A house with a for sale sign in the front.
The typical US homebuyer's mortgage payment hit a record high in April, according to Redfin.
  • In April, home prices posted the biggest annual decline in more than a decade, according to Redfin.
  • But homebuyers' monthly mortgage payments still soared to a new all-time high.
  • Housing affordability is as awful as ever due to the high rates and the lack of homes for sale.

US home prices just posted the biggest annual decline in more than a decade, but that's not making homeownership any more affordable. 

Indeed, a report from Redfin shows that the median home-sale price fell 2.6% year-over-year during the four weeks ending April 16 — the biggest decline in over ten years and a possible break for Americans discouraged by the cost of housing. However, there's no such luck: as home prices retreated, the typical US homebuyer's monthly mortgage payment soared to $2,538, a new all-time high. 
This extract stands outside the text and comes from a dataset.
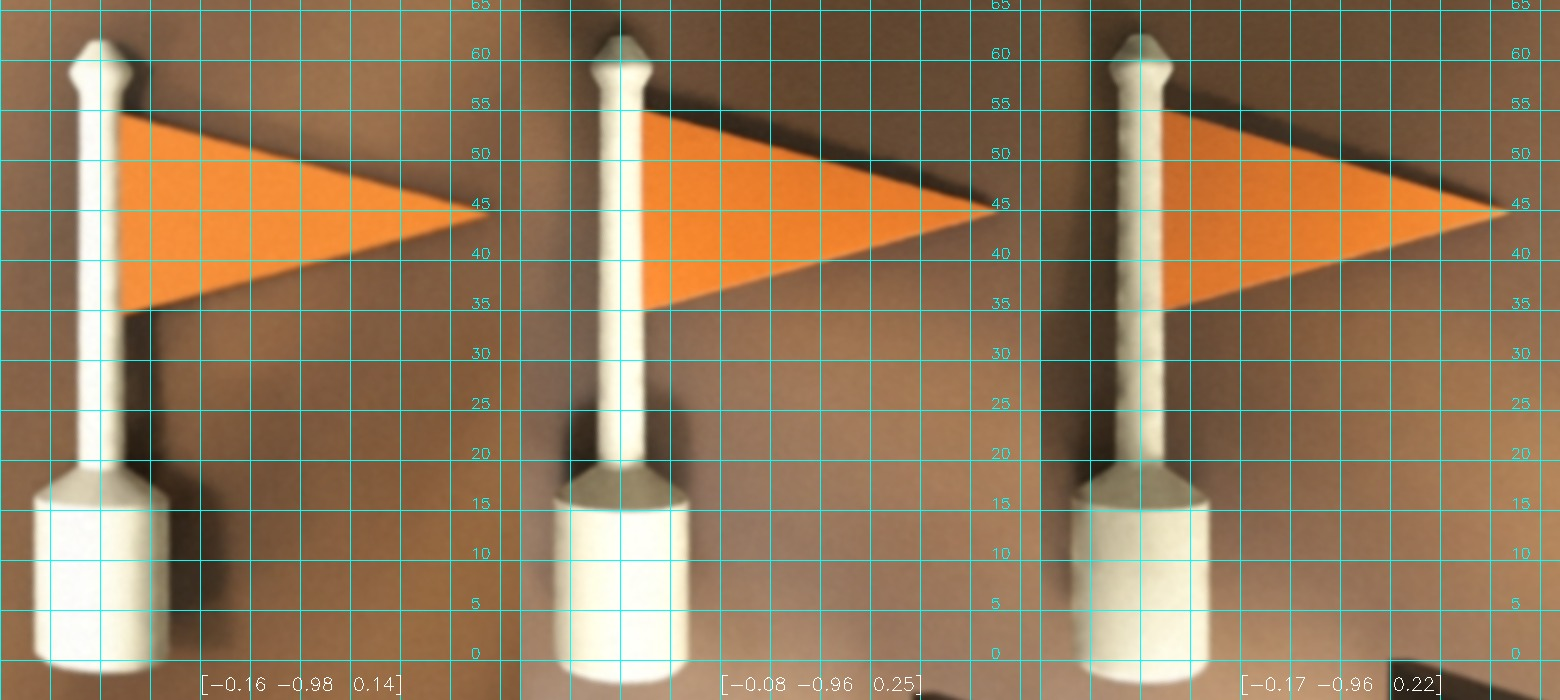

While US mortgage interest rates steadily declined throughout March and early April, they increased last week amid growing speculation that the Federal Reserve will again boost its benchmark interest rate in May. Expectations for a pause in Fed rate hikes have subsided as fears of a banking crisis ebbed.

With the 30-year-fixed mortgage rate at 6.39% as of April 20 — up from 5.11% during the same time period in April 2022 —  any affordability advantage that homebuyers may have hoped to gain as a result of sliding home prices has been fleeting. 

"Homebuyers are window shopping and many are entering the store, but few of them are making it to the cash register yet," Taylor Marr, the deputy chief economist at Redfin, said in the report. Many buyers are turned off by higher rates, he said. 

Forecasts that home prices will fall further in 2023 may do little to encourage buyers to return to the market. Elevated borrowing costs coupled with the lofty prices – especially in popular pandemic Zoom towns like Austin, Texas, and Phoenix — will likely keep many buyers on the sidelines. 

It is a situation that could worsen as the supply of homes available for sale remains lackluster. 

"There's not much on the shelves to choose from," Marr said. 

In 2022, the gap between single-family-home constructions and the number of households formed climbed to 6.5 million homes, according to Realtor.com. Data from the National Association of Realtors shows that as of January, existing inventory stood at a 2.9-month supply, well below the 5 to 6 months of inventory that experts recommend for a healthy real-estate market. 

Higher mortgage rates are freezing current homeowners, too. In April, new listings are down 21% as homeowners who've locked-in mortgages at sub-4% rates refuse to move, because they'd have to swap their loans for ones with higher monthly payments, according to Redfin.

"The good news is that people who already own homes have locked in relatively low mortgage payments," Marr said in a September housing report. "The bad news is that homeownership is moving further out of reach for other folks as rising rates, elevated home prices and the persisting housing shortage make buying a house more expensive."